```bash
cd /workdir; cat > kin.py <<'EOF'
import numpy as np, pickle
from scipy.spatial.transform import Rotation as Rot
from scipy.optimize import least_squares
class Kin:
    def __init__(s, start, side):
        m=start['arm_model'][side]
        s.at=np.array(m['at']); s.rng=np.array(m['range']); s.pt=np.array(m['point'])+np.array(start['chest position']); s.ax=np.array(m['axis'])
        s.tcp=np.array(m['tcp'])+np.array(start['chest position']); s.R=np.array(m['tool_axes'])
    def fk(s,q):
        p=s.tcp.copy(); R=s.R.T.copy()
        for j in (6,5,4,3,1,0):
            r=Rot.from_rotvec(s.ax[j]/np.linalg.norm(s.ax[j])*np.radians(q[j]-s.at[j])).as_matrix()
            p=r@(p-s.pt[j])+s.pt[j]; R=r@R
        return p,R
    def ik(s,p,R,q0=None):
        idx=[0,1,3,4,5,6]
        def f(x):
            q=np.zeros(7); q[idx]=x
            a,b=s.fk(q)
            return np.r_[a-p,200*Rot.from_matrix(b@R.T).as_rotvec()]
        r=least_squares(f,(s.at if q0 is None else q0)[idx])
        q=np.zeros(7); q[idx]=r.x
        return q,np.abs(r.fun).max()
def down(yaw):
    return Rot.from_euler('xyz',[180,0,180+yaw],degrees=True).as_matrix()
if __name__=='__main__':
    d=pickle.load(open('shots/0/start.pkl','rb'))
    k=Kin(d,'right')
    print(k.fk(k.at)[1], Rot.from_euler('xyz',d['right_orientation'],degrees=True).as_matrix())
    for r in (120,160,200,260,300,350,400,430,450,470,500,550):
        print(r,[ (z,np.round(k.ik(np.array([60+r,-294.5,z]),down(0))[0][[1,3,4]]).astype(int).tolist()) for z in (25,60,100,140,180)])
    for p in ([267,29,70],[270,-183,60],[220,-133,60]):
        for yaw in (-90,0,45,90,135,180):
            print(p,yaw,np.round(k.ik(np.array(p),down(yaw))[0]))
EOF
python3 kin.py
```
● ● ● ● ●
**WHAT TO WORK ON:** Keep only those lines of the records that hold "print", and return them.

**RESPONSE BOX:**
    print(k.fk(k.at)[1], Rot.from_euler('xyz',d['right_orientation'],degrees=True).as_matrix())
        print(r,[ (z,np.round(k.ik(np.array([60+r,-294.5,z]),down(0))[0][[1,3,4]]).astype(int).tolist()) for z in (25,60,100,140,180)])
            print(p,yaw,np.round(k.ik(np.array(p),down(yaw))[0]))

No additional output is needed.